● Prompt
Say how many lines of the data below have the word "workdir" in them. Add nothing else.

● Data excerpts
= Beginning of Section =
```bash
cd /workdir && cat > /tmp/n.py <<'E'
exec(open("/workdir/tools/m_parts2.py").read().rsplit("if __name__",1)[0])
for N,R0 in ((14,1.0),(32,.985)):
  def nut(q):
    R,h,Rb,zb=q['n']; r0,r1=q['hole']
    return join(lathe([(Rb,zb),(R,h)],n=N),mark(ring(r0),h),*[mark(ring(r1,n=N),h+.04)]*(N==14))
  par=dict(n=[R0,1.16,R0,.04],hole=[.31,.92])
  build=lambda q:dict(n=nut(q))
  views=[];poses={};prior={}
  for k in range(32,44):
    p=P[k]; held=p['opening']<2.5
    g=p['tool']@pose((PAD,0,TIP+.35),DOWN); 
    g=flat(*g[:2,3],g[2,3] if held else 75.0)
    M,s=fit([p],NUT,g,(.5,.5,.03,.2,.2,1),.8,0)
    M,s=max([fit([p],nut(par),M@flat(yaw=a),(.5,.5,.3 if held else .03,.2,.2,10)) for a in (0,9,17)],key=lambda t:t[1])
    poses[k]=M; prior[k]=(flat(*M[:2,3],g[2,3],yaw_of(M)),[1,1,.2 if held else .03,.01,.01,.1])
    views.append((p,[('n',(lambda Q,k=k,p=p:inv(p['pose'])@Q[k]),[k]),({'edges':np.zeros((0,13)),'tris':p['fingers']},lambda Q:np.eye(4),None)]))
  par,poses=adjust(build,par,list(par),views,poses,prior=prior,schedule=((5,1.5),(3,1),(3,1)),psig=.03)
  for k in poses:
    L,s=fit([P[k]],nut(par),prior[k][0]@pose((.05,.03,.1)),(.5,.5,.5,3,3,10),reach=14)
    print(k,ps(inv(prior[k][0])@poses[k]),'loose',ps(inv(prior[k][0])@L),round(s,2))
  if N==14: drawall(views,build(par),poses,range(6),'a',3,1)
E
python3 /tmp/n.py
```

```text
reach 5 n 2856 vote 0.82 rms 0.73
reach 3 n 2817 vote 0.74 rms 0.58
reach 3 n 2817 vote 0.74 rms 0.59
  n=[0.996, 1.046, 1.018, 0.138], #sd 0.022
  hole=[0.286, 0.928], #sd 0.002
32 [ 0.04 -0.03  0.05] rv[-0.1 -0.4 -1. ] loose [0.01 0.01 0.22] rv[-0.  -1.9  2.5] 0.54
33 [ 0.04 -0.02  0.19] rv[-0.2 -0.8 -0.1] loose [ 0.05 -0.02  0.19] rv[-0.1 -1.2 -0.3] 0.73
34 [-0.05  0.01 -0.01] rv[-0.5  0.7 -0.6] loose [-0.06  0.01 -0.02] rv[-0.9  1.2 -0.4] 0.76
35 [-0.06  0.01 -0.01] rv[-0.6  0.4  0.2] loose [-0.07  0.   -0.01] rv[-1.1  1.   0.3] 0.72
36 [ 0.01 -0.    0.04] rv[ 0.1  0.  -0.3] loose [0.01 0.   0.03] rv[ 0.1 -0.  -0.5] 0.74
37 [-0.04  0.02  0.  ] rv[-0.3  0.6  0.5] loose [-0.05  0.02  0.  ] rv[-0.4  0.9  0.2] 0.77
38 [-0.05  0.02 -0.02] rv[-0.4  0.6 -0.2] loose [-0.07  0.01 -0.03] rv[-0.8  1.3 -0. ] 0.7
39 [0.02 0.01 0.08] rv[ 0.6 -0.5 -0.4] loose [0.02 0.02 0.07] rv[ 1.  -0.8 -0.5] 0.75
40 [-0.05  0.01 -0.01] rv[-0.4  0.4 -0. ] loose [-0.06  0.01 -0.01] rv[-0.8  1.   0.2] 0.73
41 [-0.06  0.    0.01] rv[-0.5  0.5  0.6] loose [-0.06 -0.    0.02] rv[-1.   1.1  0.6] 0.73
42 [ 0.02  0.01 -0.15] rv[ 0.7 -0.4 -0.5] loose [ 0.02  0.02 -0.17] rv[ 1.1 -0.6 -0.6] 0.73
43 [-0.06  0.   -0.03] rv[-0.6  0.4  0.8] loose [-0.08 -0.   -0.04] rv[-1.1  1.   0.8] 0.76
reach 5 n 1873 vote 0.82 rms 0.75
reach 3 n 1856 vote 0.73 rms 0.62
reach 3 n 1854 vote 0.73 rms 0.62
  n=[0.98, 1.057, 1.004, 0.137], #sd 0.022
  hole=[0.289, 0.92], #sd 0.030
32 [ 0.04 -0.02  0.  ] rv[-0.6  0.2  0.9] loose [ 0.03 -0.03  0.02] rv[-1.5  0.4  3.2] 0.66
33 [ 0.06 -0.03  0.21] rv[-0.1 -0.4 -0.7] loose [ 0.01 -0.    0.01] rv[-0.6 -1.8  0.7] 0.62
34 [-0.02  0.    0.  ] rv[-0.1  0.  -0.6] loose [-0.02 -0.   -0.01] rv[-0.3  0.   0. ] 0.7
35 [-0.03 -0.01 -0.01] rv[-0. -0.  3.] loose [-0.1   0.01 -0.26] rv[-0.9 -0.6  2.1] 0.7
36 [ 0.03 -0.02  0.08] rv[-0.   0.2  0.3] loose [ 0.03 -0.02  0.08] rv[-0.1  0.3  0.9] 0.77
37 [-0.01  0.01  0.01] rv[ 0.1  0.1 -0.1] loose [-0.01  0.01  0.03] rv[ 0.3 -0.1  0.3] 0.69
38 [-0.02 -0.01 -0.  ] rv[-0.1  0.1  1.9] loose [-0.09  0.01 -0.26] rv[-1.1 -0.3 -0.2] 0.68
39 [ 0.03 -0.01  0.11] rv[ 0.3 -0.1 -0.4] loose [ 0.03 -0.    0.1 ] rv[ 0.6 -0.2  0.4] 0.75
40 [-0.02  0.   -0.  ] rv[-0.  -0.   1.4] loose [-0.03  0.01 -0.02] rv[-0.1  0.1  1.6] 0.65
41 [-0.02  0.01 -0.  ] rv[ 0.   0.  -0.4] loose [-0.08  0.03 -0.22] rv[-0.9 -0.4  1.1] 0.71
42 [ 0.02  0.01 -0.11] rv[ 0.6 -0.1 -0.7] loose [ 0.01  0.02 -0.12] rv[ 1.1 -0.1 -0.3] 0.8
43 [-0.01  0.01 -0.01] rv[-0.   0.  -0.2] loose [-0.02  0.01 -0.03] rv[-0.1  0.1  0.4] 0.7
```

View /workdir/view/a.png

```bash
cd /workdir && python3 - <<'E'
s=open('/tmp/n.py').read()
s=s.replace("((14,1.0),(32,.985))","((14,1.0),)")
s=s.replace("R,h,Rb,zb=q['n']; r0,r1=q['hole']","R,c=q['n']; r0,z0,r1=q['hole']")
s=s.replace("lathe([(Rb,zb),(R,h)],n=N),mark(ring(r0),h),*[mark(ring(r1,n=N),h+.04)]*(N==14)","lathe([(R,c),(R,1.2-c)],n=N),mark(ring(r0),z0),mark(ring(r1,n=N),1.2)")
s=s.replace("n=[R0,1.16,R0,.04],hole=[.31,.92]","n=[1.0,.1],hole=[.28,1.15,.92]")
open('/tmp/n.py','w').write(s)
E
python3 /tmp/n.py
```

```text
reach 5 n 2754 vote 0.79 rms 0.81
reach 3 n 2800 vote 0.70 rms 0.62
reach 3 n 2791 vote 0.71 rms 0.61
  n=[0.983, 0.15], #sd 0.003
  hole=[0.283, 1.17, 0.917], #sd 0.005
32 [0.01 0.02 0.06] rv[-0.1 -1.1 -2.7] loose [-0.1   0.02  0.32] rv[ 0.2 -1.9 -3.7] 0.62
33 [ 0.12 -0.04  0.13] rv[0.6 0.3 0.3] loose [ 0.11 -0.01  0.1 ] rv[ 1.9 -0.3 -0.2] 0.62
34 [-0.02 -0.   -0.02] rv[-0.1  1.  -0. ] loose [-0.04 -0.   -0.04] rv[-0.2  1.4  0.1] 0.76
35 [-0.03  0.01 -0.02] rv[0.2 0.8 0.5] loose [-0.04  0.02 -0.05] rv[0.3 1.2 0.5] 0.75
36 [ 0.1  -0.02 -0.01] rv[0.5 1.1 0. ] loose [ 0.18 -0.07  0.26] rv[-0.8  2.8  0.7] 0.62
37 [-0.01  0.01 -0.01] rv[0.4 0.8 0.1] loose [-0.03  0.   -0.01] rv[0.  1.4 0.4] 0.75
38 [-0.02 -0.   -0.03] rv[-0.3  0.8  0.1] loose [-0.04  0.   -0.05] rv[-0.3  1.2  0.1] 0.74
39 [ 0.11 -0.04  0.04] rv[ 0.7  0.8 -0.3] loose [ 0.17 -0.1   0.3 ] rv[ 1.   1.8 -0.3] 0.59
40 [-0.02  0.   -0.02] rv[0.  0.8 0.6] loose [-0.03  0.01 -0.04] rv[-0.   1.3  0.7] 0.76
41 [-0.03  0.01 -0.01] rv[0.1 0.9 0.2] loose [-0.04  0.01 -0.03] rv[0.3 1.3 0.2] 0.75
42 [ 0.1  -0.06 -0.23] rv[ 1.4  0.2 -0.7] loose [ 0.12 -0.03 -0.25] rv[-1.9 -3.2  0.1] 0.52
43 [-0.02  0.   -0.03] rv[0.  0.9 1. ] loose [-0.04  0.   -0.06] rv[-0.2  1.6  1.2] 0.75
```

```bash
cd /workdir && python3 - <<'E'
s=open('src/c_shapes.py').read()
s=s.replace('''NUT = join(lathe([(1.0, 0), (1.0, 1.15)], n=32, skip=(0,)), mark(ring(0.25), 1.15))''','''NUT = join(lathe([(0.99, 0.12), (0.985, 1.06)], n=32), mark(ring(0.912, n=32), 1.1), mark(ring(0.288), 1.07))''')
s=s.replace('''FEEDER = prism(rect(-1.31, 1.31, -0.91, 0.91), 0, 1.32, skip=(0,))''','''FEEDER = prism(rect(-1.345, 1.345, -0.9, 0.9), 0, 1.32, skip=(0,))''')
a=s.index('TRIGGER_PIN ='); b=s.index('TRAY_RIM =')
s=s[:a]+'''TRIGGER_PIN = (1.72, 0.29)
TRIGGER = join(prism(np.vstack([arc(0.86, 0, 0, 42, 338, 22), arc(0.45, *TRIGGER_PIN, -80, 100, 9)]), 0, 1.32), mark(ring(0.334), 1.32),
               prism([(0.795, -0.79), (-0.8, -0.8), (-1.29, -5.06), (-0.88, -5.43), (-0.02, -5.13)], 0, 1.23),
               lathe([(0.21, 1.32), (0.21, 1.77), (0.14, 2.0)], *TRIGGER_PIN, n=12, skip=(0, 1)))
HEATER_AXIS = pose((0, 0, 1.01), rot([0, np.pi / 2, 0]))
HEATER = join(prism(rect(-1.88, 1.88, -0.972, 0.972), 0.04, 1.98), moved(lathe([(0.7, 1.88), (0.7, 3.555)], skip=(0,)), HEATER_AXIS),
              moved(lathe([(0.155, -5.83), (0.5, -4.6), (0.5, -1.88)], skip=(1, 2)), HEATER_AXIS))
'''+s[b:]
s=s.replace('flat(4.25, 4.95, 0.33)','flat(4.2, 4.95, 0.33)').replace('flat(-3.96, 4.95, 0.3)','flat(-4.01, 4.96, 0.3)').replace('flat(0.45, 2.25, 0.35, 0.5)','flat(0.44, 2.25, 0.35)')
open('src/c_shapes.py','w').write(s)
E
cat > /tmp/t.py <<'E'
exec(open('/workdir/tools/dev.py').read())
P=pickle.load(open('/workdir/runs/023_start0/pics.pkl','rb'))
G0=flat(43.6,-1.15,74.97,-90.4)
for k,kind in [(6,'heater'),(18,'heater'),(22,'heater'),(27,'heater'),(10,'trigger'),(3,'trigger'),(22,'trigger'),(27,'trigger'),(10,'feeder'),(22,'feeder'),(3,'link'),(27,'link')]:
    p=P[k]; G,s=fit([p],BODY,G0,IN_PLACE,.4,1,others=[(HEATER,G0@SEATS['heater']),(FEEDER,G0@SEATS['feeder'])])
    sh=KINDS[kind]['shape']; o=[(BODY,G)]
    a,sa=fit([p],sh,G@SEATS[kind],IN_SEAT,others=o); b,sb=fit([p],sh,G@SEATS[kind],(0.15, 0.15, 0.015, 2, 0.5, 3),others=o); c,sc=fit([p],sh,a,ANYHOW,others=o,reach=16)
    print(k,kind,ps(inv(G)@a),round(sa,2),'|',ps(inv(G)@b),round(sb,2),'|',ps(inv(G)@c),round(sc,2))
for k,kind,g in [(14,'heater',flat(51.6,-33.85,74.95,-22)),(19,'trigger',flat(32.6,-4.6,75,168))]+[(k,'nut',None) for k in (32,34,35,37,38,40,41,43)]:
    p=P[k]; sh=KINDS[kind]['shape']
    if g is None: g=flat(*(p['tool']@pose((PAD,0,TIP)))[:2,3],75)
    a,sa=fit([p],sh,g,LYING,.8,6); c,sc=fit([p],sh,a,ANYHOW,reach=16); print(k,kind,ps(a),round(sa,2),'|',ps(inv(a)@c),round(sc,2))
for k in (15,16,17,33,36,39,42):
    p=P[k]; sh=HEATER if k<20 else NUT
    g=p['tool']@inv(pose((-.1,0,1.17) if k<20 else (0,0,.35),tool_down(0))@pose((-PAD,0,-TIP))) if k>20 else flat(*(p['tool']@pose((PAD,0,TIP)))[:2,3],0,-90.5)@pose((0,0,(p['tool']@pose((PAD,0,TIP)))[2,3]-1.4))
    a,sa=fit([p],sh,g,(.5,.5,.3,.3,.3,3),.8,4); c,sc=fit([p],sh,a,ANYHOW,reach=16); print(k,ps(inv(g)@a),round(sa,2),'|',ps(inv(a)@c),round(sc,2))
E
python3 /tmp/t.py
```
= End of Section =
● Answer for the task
7